Let’s begin by focusing on user experience. In the context of desktop virtualization, user experience is most often associated with remote display protocol performance. This is certainly important, but it is an area that platform vendors like Citrix and VMware address very well these days. Arguably more important is the extent to which a virtual desktop can be personalized in the way the users are accustomed to. Are personal settings and customizations retained from one desktop session to the next? Do local resources such as printers and drives become available to users even as desktop execution moves to the data center and users roam between locations and workstations?
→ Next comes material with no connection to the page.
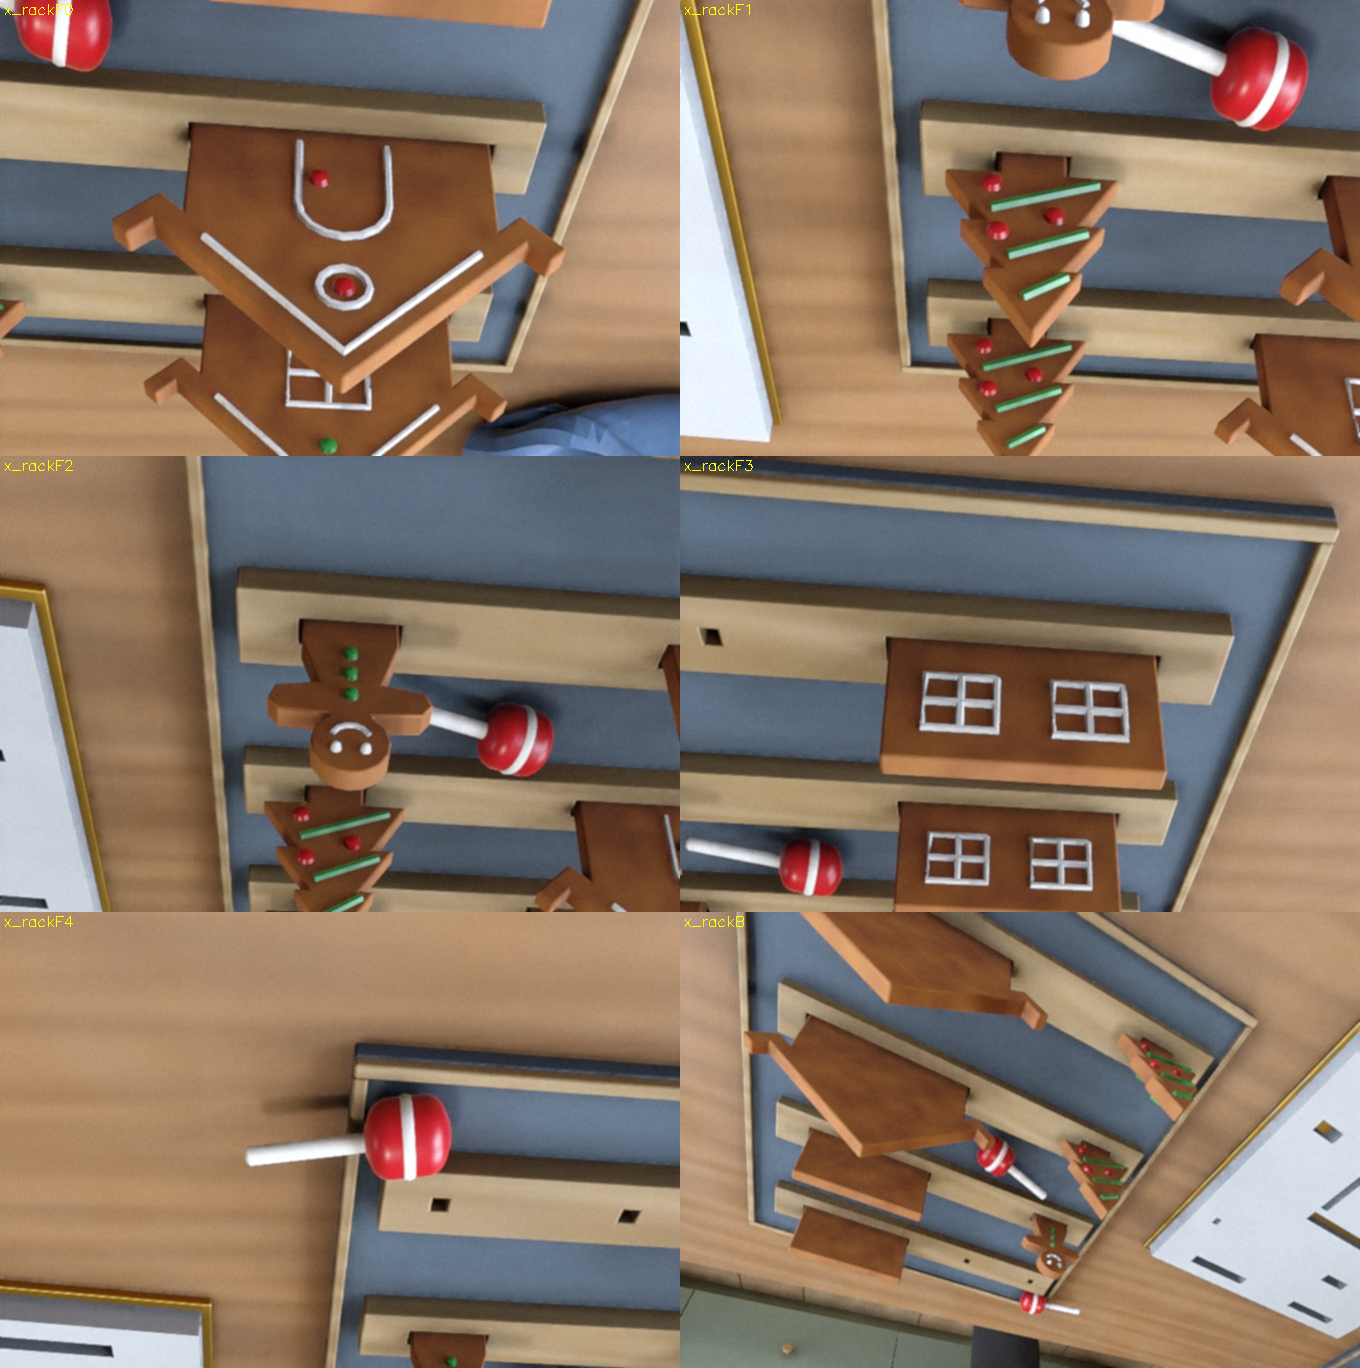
And most importantly, can all of this personalization and dynamic configuration be done without negatively impacting log-on times or letting infrastructure costs skyrocket?

Through collaboration with Dell, AppSense user virtualization technology can now be an element of the Dell Desktop Virtualization Solutions (DDVS) approach. By incorporating user virtualization into their desktop strategy, you can build a highly standardized desktop virtualization fabric that is instantly personalized to each individual user at log-on time. This both optimizes your storage investments and provides users with a personalized experience that adapts based upon what they are doing and where they are doing it. With user virtualization, all aspects of the user are decoupled from the underlying OS and applications, managed and governed by policies centrally, and then delivered on a just-in-time basis as a user accesses and uses a desktop – any desktop.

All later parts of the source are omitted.